I think comparative religion should be part of social studies every year; too much of the world's history is impacted by religion, or can't be fully understood outside the context of religion to leave it out. It helps to relate to the rest of the world if you have an understanding of the similarities and differences between faiths and cultures. I leave religion almost totally out. First because my students are younger. Second because I don't need the grief. If you teach in a right-wing fundamentalist stronghold, and you already know that there are many activists and church leaders in your community "gunning for bear," so to speak, you don't give them ammunition. I don't want to put myself, or the kids in my class, at the center of school board meetings, letters to the editor, lawsuits, etc. that would result if one of the parents decided that mentioning religion made me an available target.

I gave testimony in a situation like this 12 or 13 years ago; it left a strong impression on me. Parents of a student in my son's 8th grade classroom were angry with the teacher. It started small; their daughter didn't get the part she wanted when she auditioned.

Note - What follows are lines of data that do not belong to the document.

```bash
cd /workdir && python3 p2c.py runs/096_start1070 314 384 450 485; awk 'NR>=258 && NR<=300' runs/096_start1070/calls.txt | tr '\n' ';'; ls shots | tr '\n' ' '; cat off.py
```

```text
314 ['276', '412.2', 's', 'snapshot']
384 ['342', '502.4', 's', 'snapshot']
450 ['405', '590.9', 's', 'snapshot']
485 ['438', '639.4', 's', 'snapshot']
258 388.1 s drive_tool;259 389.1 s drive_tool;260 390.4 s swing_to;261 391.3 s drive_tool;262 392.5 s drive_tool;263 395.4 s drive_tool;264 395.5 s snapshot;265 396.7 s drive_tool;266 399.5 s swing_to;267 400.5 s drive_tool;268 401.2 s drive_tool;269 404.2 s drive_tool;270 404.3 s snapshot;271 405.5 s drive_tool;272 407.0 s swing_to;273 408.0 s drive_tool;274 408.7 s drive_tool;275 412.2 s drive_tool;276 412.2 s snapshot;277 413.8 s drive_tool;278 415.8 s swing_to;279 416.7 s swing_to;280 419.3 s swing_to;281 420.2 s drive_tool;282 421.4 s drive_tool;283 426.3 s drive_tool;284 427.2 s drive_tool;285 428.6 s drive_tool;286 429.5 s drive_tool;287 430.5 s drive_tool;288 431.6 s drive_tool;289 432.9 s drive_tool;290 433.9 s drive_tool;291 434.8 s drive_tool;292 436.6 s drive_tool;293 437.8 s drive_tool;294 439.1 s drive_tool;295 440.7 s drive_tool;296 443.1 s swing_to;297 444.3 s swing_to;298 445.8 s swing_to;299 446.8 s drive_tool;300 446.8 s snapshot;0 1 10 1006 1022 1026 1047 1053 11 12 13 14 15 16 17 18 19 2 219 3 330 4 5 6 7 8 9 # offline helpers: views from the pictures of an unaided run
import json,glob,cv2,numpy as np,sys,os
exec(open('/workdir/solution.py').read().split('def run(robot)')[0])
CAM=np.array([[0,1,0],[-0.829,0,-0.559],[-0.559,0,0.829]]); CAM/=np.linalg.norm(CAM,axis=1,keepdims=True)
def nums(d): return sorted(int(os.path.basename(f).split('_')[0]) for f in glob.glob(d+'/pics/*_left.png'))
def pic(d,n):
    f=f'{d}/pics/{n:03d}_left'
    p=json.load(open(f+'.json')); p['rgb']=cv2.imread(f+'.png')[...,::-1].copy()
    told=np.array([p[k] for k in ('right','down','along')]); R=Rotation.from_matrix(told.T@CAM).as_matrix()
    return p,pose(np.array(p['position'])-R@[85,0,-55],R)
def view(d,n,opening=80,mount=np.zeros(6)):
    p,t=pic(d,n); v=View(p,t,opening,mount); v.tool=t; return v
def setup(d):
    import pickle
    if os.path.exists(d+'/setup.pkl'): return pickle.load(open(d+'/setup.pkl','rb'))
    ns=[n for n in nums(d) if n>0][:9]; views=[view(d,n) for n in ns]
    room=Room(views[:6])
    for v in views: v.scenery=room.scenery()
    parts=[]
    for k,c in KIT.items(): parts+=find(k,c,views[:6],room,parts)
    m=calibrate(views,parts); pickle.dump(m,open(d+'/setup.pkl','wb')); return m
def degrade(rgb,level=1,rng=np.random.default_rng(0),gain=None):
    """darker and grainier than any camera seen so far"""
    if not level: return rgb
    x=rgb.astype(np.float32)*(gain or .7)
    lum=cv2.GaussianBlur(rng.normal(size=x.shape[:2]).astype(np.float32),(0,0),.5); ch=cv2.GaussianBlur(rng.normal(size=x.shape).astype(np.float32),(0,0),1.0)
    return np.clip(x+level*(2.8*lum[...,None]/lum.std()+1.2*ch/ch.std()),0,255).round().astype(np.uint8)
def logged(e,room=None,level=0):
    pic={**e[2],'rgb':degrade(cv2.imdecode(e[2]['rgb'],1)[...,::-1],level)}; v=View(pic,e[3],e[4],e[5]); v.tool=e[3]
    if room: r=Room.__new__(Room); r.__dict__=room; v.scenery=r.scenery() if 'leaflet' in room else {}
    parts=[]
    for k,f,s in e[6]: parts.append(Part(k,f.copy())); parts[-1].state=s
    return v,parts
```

She didn't get the semester award they thought she deserved. She didn't win the science fair. She wasn't getting all A's. They were unhappy, and started verbally criticizing the teacher. Publicly. Other than creating a tense atmosphere, it didn't go anywhere until they started reading a district-approved novel; Dandelion Wine. Apparently, Dandelion Wine is not appropriate and should be banned. The parents went berserk. They sued the district and teacher over the book. Their pastor got involved, on their side. The teacher was removed from the classroom while the lawyers wrangled, leaving a substitute in charge. A different sub every day. One of whom heard my son discussing a D&D game with his friends and told them that D&D was "Satan worship." That sub, while not invited back to the campus, was not fired. Then the classroom teacher was allowed back, with a different parent in class at all times to witness "what was going on." Meanwhile, the parents involved started giving public interviews to local media, proclaiming that they would not only get the teacher fired, but "have her credential as well." Their pastor, the mayor of a neighboring town, supported them publicly in the media. He used it to further his own agenda; banning "anti-christian" literature. In the end, the lawsuit failed, and the teacher's countersuit won. But it was a hellish year for the kids in that class. I know; one of them was mine.

I don't want any part of that.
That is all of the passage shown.